Dive Brief:
- Oracle elevated Clay Magouyrk and Mike Sicilia to co-CEO roles in a C-suite reshuffle that moved former CEO Safra Catz to the board of directors, where she will serve as executive vice chair, according to a Monday announcement.
- Magouyrk — a founding member of Oracle's cloud engineering development center — joined the company from AWS and served as president of Oracle Cloud Infrastructure for nearly a dozen years. Sicilia came to Oracle when the company acquired Primavera Software in 2008 and rose in June to president of Oracle Industries, where integrating agentic AI into its industry application suites has been a priority, the company said in the announcement.
- The move shores up two pillars of the company’s business strategy, according to Larry Ellison, Oracle’s CTO, board chair and co-founder. “Clay's years of experience leading Oracle's large, fast-growing Cloud Infrastructure business has demonstrated his readiness for a CEO role,” Ellison said in the announcement. “Mike has spent the last several years modernizing Oracle’s Industry applications businesses — including Oracle Health — by completely rebuilding those applications using the latest AI technologies.”
Dive Insight:
The leadership change comes amid aggressive data center buildouts shepherded by Catz and Ellison as hyperscalers race to ease AI workload capacity constraints.

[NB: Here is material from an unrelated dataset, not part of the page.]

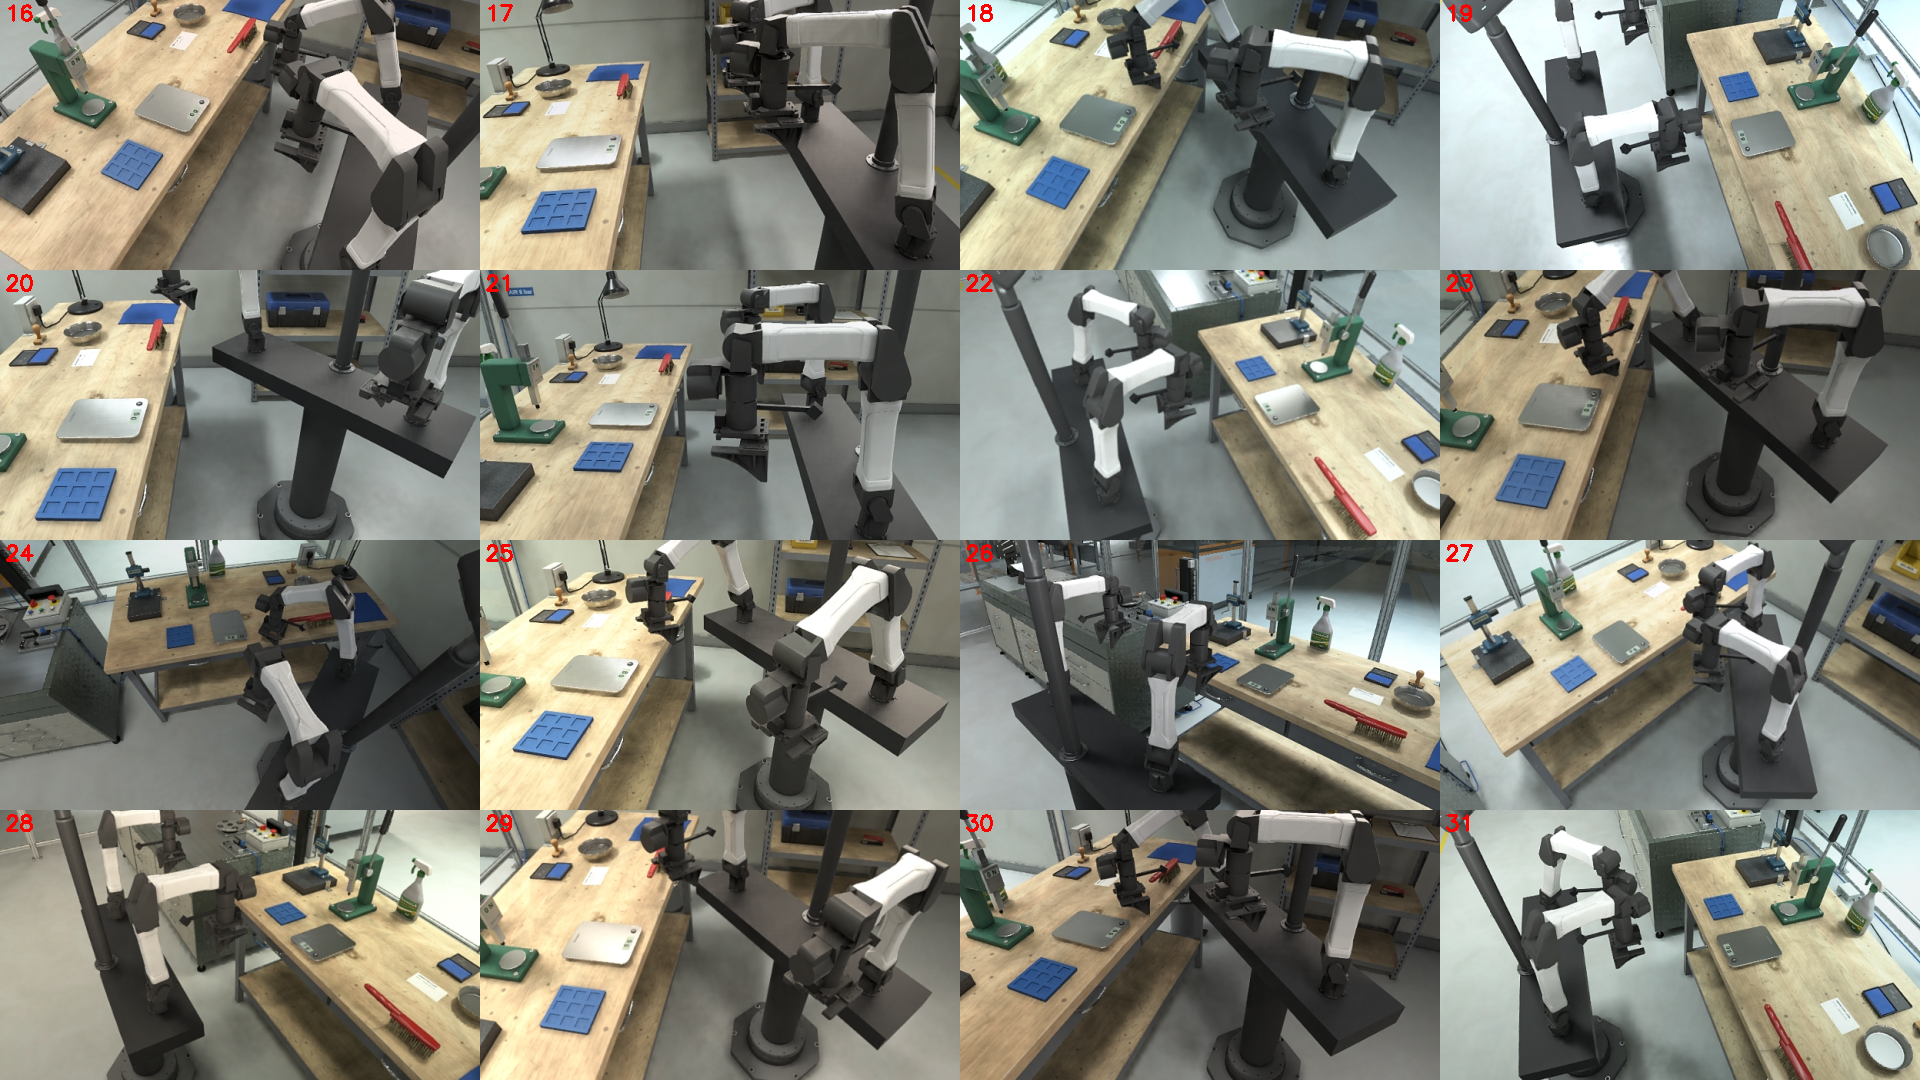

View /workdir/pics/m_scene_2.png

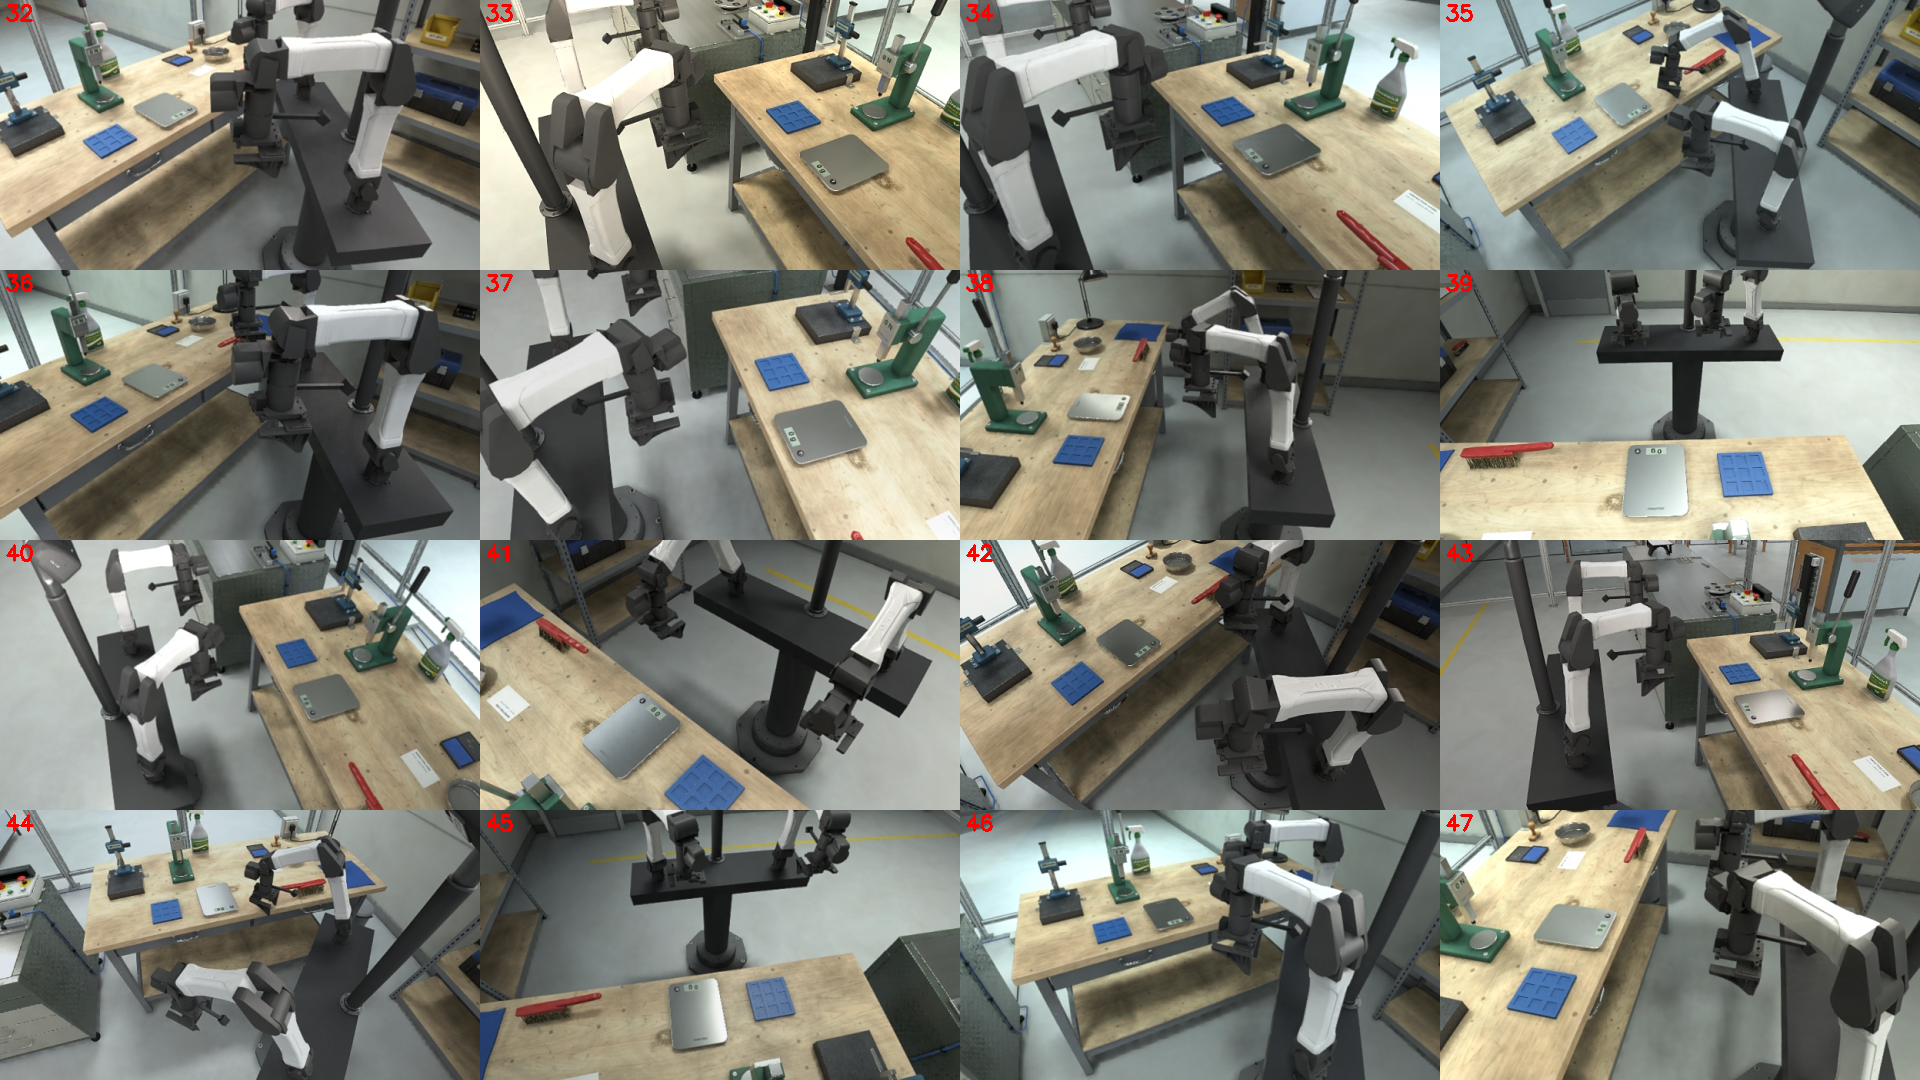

In June 2024, OpenAI supplemented its Azure deployments with Oracle infrastructure to train and host its large language models. Roughly a year later, Oracle deployed OpenAI’s GPT-5 across its database and software services application suites and leveraged OpenAI generative AI tools for its electronic health records business earlier this month.
The partnership has extended to capital investments, as well.
Oracle and OpenAI agreed to build 4.5 gigawatts of data center capacity as part of the federally endorsed Stargate infrastructure push in July and inked a five-year deal for $300 billion in cloud services earlier this month.
Partnerships are just one of the levers Oracle is leaning on to build its cloud business.
The company added $10 billion to the $25 billion it had already committed to capital investments in the current fiscal year, which began June 1, Catz said during the company’s Q1 2026 earnings call, earlier this month.
“All this money we’re spending on training is going to have to be translated into products that are sold, which is all inferencing,” Ellison said during the call, adding that the market for inference will eventually overshadow the model-training market.
Catz has been central to Oracle’s cloud expansions since becoming the company’s sole CEO in 2014. In just the last year, Oracle has cemented multicloud pacts to house its database servers in AWS, Microsoft and Google facilities. The executive touted an inflection point in the company’s cloud expansion plans as the number of OCI regions surpassed 100 in March.
“Safra led Oracle as we became a hyperscale cloud powerhouse,” Ellison said in Monday's announcement.
The co-CEO arrangement aligns Oracle’s executive leadership with growth drivers, Gartner VP Analyst Balaji Abbabatulla told CIO Dive via email Monday.
“This change is an indication to investors, customers and business partners that Oracle is reinventing itself as an ecosystem-driven AI infrastructure provider, led by experts in cloud infrastructure and industry ecosystem partnerships,” Abbabatulla said. “This is Larry’s way of announcing the next generation of Oracle without taking anything away from Safra’s accomplishments.”